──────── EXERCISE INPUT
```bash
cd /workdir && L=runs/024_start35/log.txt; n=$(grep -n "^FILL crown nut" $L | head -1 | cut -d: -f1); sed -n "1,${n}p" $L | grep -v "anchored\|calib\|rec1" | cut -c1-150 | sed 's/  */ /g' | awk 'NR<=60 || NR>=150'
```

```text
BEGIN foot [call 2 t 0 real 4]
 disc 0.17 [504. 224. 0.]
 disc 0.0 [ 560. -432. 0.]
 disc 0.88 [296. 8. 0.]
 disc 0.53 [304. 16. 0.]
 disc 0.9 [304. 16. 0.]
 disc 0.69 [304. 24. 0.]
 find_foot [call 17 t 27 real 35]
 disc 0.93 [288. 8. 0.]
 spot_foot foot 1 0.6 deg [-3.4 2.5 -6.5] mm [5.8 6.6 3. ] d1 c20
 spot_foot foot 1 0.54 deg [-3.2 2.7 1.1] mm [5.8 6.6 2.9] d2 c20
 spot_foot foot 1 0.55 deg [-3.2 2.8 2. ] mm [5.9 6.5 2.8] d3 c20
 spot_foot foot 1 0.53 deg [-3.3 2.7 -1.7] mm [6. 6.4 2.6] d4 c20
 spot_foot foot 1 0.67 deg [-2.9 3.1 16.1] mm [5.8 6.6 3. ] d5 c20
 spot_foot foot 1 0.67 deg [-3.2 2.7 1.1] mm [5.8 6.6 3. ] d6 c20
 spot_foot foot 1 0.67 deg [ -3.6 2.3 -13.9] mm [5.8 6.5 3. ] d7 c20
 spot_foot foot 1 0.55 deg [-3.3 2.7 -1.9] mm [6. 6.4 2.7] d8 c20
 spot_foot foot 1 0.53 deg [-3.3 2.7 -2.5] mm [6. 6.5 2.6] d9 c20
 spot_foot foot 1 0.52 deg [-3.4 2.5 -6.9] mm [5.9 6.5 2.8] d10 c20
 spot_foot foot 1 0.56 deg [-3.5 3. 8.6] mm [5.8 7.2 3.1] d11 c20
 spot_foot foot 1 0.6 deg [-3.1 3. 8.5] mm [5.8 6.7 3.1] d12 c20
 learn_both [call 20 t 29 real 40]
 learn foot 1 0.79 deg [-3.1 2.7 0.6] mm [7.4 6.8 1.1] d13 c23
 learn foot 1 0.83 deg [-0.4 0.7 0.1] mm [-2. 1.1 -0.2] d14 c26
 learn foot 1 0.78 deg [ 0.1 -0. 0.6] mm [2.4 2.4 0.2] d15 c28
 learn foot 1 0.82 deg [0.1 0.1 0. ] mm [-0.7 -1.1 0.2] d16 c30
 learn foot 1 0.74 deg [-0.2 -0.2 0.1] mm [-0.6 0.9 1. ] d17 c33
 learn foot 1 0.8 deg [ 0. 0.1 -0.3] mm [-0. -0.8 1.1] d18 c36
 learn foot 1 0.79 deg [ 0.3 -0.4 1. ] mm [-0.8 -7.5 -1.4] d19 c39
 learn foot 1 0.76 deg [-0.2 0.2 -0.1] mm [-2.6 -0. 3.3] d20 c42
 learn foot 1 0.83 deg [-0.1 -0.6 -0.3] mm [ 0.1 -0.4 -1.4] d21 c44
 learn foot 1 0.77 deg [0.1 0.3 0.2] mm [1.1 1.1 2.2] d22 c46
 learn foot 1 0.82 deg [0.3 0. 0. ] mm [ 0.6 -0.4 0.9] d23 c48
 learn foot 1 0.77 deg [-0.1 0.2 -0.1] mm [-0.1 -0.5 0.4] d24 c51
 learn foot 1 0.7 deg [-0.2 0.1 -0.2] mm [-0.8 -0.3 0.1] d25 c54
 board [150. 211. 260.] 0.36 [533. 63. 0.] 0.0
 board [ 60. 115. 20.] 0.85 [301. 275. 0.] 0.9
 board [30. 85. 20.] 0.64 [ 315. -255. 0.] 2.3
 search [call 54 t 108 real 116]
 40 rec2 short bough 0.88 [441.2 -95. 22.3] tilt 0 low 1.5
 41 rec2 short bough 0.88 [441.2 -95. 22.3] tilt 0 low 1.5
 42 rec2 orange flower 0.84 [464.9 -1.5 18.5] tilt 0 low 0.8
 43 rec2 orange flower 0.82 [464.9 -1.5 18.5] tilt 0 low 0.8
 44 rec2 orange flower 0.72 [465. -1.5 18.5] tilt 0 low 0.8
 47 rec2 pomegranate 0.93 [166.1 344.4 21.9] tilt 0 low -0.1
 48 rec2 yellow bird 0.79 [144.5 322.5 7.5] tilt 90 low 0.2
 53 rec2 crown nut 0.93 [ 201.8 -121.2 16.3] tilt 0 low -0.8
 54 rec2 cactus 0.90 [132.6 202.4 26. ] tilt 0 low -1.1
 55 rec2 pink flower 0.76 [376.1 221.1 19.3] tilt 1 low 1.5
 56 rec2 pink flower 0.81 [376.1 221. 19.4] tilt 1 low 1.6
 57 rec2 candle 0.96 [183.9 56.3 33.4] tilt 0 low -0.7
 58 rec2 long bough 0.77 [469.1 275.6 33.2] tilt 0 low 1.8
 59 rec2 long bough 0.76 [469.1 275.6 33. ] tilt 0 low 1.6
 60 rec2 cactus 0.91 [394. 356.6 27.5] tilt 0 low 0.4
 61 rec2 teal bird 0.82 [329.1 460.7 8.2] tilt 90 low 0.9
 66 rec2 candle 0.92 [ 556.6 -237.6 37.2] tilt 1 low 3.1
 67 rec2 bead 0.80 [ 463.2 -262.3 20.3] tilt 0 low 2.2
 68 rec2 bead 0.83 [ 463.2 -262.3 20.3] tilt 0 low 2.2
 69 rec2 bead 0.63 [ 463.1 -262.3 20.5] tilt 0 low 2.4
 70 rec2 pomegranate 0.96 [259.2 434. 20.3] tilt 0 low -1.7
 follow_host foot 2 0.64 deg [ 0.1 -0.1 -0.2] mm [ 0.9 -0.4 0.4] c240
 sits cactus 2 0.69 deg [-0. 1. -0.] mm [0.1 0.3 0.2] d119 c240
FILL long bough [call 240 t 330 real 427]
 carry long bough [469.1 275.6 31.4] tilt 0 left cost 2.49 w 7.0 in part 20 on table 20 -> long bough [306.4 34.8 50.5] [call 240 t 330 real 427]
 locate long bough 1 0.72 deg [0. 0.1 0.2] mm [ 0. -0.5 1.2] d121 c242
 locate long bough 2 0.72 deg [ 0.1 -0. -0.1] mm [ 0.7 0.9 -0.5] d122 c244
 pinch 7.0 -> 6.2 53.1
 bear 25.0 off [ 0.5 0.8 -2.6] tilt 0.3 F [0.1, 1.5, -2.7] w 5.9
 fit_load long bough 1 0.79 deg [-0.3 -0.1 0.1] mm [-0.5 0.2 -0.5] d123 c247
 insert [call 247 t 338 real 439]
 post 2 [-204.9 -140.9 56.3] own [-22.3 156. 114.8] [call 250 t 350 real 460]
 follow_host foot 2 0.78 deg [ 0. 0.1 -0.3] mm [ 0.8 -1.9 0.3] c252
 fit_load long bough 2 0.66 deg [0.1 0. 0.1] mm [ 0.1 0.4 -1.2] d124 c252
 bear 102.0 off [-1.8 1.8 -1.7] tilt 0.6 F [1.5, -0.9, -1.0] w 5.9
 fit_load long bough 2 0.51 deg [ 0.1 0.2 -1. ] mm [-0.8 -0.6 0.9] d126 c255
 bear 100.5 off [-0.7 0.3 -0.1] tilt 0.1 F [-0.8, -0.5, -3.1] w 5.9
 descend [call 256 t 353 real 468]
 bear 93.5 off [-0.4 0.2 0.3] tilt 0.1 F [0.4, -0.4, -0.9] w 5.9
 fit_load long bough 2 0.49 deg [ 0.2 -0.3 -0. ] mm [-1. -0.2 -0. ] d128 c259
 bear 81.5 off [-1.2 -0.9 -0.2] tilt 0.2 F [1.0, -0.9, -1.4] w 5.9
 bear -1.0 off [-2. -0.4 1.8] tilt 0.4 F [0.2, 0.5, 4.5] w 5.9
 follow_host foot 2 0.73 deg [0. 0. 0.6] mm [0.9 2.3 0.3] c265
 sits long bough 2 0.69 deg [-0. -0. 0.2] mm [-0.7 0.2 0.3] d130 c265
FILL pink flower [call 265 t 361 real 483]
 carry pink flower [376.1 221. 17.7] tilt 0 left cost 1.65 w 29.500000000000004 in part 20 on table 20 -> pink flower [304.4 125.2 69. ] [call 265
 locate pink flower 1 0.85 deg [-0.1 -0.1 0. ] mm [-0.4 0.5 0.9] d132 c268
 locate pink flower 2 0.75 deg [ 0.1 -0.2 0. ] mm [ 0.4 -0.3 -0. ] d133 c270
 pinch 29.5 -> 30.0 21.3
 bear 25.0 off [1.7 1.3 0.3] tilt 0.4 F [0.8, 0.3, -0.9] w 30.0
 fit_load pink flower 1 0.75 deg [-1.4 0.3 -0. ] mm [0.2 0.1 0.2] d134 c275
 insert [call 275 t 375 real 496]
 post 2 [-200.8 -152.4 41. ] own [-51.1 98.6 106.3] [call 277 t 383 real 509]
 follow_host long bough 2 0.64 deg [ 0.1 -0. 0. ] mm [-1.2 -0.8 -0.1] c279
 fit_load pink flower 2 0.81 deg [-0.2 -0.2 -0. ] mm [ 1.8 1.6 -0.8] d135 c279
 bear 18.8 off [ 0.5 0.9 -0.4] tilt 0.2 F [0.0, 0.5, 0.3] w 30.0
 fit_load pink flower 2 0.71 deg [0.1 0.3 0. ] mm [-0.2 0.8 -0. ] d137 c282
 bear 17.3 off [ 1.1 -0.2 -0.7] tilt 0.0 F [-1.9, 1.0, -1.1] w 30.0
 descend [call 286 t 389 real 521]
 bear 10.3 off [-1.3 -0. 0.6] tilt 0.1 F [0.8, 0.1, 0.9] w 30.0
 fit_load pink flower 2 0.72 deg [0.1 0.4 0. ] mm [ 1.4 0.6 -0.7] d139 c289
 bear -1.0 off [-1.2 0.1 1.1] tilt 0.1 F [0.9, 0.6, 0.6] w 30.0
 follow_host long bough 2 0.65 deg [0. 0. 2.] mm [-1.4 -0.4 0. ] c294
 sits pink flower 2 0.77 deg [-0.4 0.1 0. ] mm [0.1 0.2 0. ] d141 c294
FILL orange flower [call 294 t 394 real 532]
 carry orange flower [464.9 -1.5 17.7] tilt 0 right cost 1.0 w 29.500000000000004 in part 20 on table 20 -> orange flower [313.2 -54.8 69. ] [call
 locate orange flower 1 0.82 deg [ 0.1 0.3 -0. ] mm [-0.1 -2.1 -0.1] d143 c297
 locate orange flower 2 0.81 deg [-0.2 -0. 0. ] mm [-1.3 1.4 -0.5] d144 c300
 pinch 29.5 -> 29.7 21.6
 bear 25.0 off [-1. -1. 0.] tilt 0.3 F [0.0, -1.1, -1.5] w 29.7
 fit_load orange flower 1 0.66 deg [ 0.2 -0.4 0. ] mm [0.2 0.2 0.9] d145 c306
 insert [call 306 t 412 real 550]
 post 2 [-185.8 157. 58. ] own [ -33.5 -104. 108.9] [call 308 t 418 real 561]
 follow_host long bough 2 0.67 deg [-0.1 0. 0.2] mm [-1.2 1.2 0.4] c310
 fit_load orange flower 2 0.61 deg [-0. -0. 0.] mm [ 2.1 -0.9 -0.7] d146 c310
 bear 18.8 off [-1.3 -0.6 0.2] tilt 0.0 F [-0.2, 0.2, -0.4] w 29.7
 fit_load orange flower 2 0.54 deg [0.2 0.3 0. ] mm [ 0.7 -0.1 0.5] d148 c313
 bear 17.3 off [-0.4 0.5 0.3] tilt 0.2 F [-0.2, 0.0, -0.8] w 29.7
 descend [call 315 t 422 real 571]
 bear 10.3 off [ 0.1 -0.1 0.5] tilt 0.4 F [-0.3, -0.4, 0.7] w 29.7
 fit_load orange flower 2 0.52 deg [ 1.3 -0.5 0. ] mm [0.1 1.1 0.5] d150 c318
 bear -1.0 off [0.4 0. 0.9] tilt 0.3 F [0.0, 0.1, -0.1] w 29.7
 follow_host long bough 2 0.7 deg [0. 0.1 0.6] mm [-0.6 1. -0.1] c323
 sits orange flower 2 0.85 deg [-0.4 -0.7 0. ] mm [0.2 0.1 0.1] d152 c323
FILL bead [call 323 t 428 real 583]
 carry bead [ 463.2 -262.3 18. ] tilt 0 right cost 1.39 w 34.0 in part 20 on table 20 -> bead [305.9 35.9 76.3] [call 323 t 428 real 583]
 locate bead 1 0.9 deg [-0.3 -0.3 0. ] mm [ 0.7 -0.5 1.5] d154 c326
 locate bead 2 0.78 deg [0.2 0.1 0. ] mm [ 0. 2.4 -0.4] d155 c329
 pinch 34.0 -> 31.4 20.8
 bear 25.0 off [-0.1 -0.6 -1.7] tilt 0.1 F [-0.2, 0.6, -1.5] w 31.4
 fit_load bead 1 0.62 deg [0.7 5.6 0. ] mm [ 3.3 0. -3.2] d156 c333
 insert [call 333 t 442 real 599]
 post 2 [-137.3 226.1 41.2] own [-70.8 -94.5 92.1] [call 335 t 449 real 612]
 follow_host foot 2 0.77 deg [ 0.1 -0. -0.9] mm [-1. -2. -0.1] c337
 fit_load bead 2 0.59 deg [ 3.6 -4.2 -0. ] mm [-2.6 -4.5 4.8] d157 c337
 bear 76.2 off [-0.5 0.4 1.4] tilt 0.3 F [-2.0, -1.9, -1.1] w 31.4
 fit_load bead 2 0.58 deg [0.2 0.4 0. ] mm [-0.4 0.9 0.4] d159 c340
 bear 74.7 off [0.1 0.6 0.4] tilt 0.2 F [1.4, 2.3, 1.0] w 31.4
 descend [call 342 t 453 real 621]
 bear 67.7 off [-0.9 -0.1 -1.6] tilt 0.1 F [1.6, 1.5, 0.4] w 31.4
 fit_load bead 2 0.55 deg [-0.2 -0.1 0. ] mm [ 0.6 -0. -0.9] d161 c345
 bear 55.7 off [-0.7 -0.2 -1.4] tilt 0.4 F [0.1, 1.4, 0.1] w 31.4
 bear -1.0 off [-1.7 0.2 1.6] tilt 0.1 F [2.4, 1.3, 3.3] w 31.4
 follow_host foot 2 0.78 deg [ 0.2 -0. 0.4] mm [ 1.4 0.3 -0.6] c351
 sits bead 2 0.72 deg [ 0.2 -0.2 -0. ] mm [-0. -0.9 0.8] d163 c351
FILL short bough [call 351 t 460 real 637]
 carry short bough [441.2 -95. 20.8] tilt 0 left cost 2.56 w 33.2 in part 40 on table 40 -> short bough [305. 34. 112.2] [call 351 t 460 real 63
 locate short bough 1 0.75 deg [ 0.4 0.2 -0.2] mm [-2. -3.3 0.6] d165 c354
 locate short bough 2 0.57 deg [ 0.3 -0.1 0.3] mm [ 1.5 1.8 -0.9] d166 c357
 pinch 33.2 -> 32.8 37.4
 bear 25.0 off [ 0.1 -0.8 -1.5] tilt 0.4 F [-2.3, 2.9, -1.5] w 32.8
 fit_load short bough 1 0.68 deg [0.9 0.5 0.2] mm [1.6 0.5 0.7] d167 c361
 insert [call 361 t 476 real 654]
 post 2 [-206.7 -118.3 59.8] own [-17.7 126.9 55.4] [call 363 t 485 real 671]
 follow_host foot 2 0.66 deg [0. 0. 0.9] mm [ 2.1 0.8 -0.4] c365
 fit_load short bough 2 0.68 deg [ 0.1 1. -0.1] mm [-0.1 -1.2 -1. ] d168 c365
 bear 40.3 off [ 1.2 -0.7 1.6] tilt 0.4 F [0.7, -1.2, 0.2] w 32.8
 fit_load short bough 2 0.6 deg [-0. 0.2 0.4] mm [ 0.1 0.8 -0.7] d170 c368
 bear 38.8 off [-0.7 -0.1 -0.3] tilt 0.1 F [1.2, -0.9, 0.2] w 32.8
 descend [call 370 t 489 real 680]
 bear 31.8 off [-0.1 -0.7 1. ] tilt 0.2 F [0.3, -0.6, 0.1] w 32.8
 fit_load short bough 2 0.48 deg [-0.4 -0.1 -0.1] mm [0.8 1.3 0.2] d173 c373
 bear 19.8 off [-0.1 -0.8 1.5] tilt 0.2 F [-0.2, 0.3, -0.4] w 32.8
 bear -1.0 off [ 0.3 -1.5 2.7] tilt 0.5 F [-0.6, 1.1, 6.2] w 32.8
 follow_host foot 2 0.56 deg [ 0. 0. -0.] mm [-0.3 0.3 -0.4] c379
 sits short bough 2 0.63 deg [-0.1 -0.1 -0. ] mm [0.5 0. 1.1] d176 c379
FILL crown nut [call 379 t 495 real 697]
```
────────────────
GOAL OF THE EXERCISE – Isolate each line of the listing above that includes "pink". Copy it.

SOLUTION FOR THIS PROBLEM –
 55 rec2 pink flower 0.76 [376.1 221.1 19.3] tilt 1 low 1.5
 56 rec2 pink flower 0.81 [376.1 221. 19.4] tilt 1 low 1.6
FILL pink flower [call 265 t 361 real 483]
 carry pink flower [376.1 221. 17.7] tilt 0 left cost 1.65 w 29.500000000000004 in part 20 on table 20 -> pink flower [304.4 125.2 69. ] [call 265
 locate pink flower 1 0.85 deg [-0.1 -0.1 0. ] mm [-0.4 0.5 0.9] d132 c268
 locate pink flower 2 0.75 deg [ 0.1 -0.2 0. ] mm [ 0.4 -0.3 -0. ] d133 c270
 fit_load pink flower 1 0.75 deg [-1.4 0.3 -0. ] mm [0.2 0.1 0.2] d134 c275
 fit_load pink flower 2 0.81 deg [-0.2 -0.2 -0. ] mm [ 1.8 1.6 -0.8] d135 c279
 fit_load pink flower 2 0.71 deg [0.1 0.3 0. ] mm [-0.2 0.8 -0. ] d137 c282
 fit_load pink flower 2 0.72 deg [0.1 0.4 0. ] mm [ 1.4 0.6 -0.7] d139 c289
 sits pink flower 2 0.77 deg [-0.4 0.1 0. ] mm [0.1 0.2 0. ] d141 c294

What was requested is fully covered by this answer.